Ce rare chandelier constitue un précieux témoignage de la production métallique dite « vénéto-sarrasine », fruit des échanges artistiques et commerciaux entre le monde islamique et l’Occident à la fin du Moyen Âge. Il se compose d’une base campaniforme reposant sur un pied évasé, dont la surface est entièrement recouverte d’un décor gravé d’une grande finesse. Celui-ci mêle entrelacs géométriques complexes et motifs végétaux stylisés, exécutés avec une remarquable précision technique, traduisant l’excellence des ateliers métallurgiques de tradition mamlouke.
Surmontant cette base, une plateforme circulaire plate aux bords légèrement rabattus vers le bas est destinée à recueillir les coulures de cire. Cette partie intermédiaire prolonge le décor gravé, assurant une parfaite continuité ornementale entre les différents registres qui composent l’objet. La tige centrale, également richement ornée, se développe selon une succession de registres décoratifs gravés, jusqu’à l’orifice creux destiné à accueillir la bougie.
Un élément particulièrement notable de ce chandelier réside dans la présence d’un blason armorié représentant un loup rampant. Ce motif héraldique, de facture strictement occidentale, adopte une forme classique et introduit un marqueur visuel occidental explicite au sein d’un répertoire décoratif par ailleurs entièrement islamique.

Amsterdam, BK-NM-118979
En effet, malgré la forme générale de l’objet, conforme aux typologies de chandeliers en usage dans l’Occident du bas Moyen Âge, le vocabulaire décoratif déployé sur l’ensemble de sa surface demeure profondément enraciné dans la tradition mamlouke. Ce contraste entre la forme européenne et l’ornementation islamique caractérise précisément la production dite « vénéto-sarrasine », une catégorie d’objets métalliques réalisés entre le XIVe et le XVIe siècle, alliant un savoir-faire technique et décoratif oriental à des éléments formels ou héraldiques explicitement occidentaux.
Longtemps attribués à des ateliers musulmans implantés à Venise, ces objets sont désormais reconnus comme des productions issues du Proche-Orient — en particulier d’Égypte et de Syrie — destinées spécifiquement à l’exportation vers les marchés européens.

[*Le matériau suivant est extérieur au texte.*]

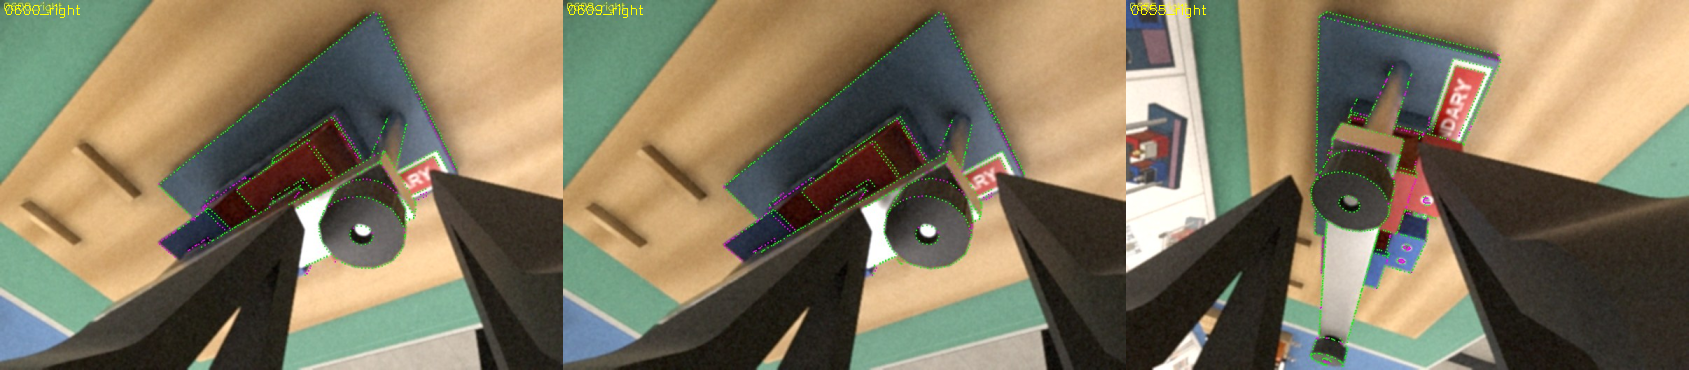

Ils illustrent l’essor d’une commande occidentale fascinée par les techniques et les motifs islamiques, et témoignent de l’intensité des échanges culturels et commerciaux entre le bassin méditerranéen oriental et les grandes cités italiennes, en premier lieu Venise.
La qualité d’exécution de ce chandelier révèle la maîtrise avancée des artisans islamiques en matière de fonte au sable, technique permettant la production d’objets tridimensionnels de haute précision, largement antérieure à son adoption en Europe. Le chandelier a probablement été réalisé en plusieurs sections, ensuite assemblées avec soin, selon un procédé typique de la métallurgie islamique.

Le répertoire ornemental, associant arabesques fluides, rinceaux filigranés, palmettes et feuilles d’acanthe stylisées, s’inscrit pleinement dans la tradition mamlouke du décor gravé, dont les exemples les plus aboutis sont conservés dans les arts somptuaires d’Égypte et de Syrie. La coexistence, sur cet objet, de ce répertoire islamique avec un motif héraldique occidental illustre parfaitement la double appartenance culturelle de cette production, commandée par des élites européennes soucieuses d’intégrer dans leur cadre de vie des objets luxueux porteurs d’une esthétique exotique.
Plus largement, ce type de production doit être replacé dans le contexte historique du XVe siècle, marqué par la chute de Constantinople en 1453 et l’ascension de l’Empire ottoman, qui place Venise en position de partenaire commercial privilégié de la nouvelle capitale ottomane. Cette relation étroite favorise la diffusion, au sein des élites vénitiennes, d’un goût prononcé pour les objets d’inspiration orientale, à la fois pour leur valeur intrinsèque et pour la charge symbolique qu’ils véhiculent.
Ce chandelier, par sa typologie, son décor et son inscription dans le courant vénéto-sarrasin, constitue ainsi un témoin particulièrement éloquent de la circulation des formes, des techniques et des motifs entre Orient et Occident à une période charnière de l’histoire méditerranéenne.